Diese Kriterien entsprechen im Wesentlichen auch den Grundsätzen, die in der neueren Rechtsprechung des BSG (vgl. Urteil vom 11.05.2017 - B 3 KR 22/15 R) zu der gleich gelagerten (s.o.) Bestimmung des § 46 S. 1 SGB V entwickelt worden sind und finden auch auf den hier vorliegenden Fall Anwendung. Danach hat der Kläger im vorliegenden Fall alles ihr Mögliche und Zumutbare getan, um auch vom 02.04. - 25.04.2016 einen Anspruch auf Krankengeld zu haben.

Der Kläger hat sich am 01.04.2016 sowie am 18.04.2016 in die Praxis des Arztes E. begeben, wo er weiter bis zum 15.04.2016 bzw. 30.04.2016 arbeitsunfähig geschrieben wurde. Der Arzt E. hat mit Schreiben vom 15.01.2017 bestätigt, dass er Krankmeldungen, nämlich die für die Krankenkasse bestimmte Ausfertigung, grundsätzlich am gleichen Tage oder am Folgetage in Freiumschlägen, die ihm von der Beklagten zur Verfügung gestellt worden sind, per Post an die Beklagte übermittelt hat. Es ist kein Grund dafür ersichtlich, dass der Kläger dieser Verfahrensweise des behandelnden Arztes nicht hätte vertrauen dürfen. Vor diesem Hintergrund überspannte es die an den Kläger zu stellenden Sorgfaltsanforderungen, wenn man von ihm verlangte, er hätte sich entgegen der geübten Praxis eine Kopie der Arbeitsunfähigkeitsbescheinigung von dem Arzt E. aushändigen lassen und diese an die Beklagte schicken müssen.

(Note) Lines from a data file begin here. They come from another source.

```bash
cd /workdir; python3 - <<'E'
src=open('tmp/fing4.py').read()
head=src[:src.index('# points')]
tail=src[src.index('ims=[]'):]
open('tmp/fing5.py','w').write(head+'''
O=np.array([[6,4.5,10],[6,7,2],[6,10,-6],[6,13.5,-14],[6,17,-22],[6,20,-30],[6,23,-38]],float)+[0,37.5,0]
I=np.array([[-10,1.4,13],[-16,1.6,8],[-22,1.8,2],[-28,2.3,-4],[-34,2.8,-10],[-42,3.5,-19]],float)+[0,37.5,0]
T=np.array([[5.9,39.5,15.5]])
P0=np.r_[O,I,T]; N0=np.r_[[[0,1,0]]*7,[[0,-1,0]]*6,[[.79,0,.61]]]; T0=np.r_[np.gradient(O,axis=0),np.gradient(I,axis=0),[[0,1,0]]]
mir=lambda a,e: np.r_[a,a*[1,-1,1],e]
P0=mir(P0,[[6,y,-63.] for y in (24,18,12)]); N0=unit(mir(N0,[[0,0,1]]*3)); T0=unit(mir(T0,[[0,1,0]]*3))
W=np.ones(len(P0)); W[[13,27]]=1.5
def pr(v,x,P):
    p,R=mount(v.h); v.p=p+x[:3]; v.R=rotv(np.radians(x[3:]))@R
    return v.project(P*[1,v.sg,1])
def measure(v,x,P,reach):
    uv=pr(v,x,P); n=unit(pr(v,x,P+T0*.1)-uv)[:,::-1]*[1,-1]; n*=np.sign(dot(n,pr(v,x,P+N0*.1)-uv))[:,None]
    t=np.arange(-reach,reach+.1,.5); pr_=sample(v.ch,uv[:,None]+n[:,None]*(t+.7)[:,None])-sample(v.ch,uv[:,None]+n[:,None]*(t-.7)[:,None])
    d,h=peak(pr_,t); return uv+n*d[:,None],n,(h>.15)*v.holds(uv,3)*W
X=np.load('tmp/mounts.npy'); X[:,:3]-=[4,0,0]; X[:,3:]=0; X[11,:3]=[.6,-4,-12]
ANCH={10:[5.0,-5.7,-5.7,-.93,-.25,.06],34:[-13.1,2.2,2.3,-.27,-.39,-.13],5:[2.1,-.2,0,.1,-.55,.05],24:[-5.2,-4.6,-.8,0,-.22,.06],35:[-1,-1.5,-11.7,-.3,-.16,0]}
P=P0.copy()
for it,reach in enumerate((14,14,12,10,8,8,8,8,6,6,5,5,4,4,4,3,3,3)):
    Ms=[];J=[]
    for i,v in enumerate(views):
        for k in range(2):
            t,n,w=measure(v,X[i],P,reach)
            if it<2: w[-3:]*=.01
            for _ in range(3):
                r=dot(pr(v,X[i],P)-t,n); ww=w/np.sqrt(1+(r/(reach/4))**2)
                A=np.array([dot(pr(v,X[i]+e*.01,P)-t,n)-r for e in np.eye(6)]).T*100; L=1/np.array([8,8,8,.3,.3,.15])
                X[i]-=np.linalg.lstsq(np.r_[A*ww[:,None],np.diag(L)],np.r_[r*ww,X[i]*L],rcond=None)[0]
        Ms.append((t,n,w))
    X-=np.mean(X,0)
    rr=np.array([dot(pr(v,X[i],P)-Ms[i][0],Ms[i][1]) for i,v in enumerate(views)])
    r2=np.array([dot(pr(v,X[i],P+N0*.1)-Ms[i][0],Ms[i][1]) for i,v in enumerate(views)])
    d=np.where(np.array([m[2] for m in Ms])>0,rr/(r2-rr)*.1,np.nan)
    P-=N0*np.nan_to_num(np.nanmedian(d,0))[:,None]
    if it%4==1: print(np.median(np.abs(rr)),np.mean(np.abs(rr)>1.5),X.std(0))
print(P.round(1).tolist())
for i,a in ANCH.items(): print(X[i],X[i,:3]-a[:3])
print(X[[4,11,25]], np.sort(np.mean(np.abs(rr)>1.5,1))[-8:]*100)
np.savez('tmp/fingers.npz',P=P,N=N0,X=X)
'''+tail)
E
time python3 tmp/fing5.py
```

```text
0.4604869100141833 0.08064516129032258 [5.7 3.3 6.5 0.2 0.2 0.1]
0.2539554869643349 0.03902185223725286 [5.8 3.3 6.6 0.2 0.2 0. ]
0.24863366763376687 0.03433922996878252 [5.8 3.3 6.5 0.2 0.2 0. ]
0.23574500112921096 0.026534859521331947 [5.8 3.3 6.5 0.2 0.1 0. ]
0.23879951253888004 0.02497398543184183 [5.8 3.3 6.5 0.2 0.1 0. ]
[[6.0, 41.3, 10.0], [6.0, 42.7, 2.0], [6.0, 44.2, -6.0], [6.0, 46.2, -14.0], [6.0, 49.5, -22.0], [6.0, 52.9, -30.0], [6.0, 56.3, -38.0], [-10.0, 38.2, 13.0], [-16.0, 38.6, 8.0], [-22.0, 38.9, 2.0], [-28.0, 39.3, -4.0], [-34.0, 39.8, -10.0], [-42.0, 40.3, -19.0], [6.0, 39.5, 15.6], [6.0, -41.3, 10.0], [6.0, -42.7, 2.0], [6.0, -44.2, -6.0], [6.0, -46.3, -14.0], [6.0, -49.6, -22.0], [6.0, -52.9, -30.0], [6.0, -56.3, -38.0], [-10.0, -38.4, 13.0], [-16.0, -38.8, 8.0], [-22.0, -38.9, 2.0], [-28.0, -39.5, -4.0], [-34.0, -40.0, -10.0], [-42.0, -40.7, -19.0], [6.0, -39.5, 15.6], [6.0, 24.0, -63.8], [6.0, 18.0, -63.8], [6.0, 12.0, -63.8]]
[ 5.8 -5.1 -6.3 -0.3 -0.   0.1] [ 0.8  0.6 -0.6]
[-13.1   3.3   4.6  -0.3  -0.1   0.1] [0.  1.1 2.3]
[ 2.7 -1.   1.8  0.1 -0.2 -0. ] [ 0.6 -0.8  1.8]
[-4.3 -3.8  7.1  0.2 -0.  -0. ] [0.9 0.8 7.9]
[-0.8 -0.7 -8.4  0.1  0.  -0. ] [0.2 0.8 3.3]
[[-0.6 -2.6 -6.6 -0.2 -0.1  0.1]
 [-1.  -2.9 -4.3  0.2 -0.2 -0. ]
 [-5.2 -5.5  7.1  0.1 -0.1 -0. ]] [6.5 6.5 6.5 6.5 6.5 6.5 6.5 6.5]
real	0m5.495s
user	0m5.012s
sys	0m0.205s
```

Entsprechendes gilt für das Ansinnen der Beklagten, dass der Kläger sich bei der Beklagten nach dem rechtzeitigen Eingang der Arbeitsunfähigkeitsbescheinigungen hätte erkundigen müssen.

Eine (Fehl-)Entscheidung der Beklagten, die den Kläger im vorliegenden Fall daran hinderte, ihren Krankengeldanspruch zu wahren, liegt ebenfalls vor. Denn die Praxis der Beklagten, der Praxis E. Freiumschläge zur Übermittlung von Arbeitsunfähigkeitsbescheinigungen an sie zu überlassen, hinderte den Kläger an der Wahrung seines Krankengeldanspruchs.

Die Beklagte hat mit der Überlassung der Freiumschläge an Vertragsärzte deutlich zum Ausdruck gebracht, dass sie die Erfüllung der Meldeobliegenheit für ihre Versicherten erleichtern wollte, in dem sie einen kostenfreien Meldeweg über den Vertragsarzt eröffnete. Ist dies der Fall, erscheint es unabhängig von zivilrechtlichen Zurechnungsregelungen als treuwidrig, sich darauf zu berufen, wenn auf diesem von der Beklagten ohne Not eröffnten besonderen Übermittlungsweg ein Fehler geschieht, der zur Versäumung der Meldefrist führt.

Dieses Ergebnis steht nicht in Widerspruch zu dem Grundsatz, dass das Risiko einer fehlenden oder verspäteten Übermittlung einer Arbeitsunfähigkeitsbescheinigung grundsätzlich dem Versicherten zur Last fällt. Auf die Frage, ob der Kläger die Meldung ohne schuldhaftes Zögern innerhalb der Grenzen des § 49 Abs. 1 Nr. 5 SGB V nachgeholt hat, kommt es nicht an, da der Beklagten bei Erteilung des Bescheids vom 06.05.2016 die Duplikate der Arbeitsunfähigkeitsbescheinigungen bereits vorgelegen haben.

Die Kostenentscheidung beruht auf § 193 Abs. 1 Satz 1, 183 SGG.

Der Senat hat die Revision wegen der grundsätzlichen Bedeutung der Sache zugelassen (§ 160 Abs. 2 Nr. 1 SGG).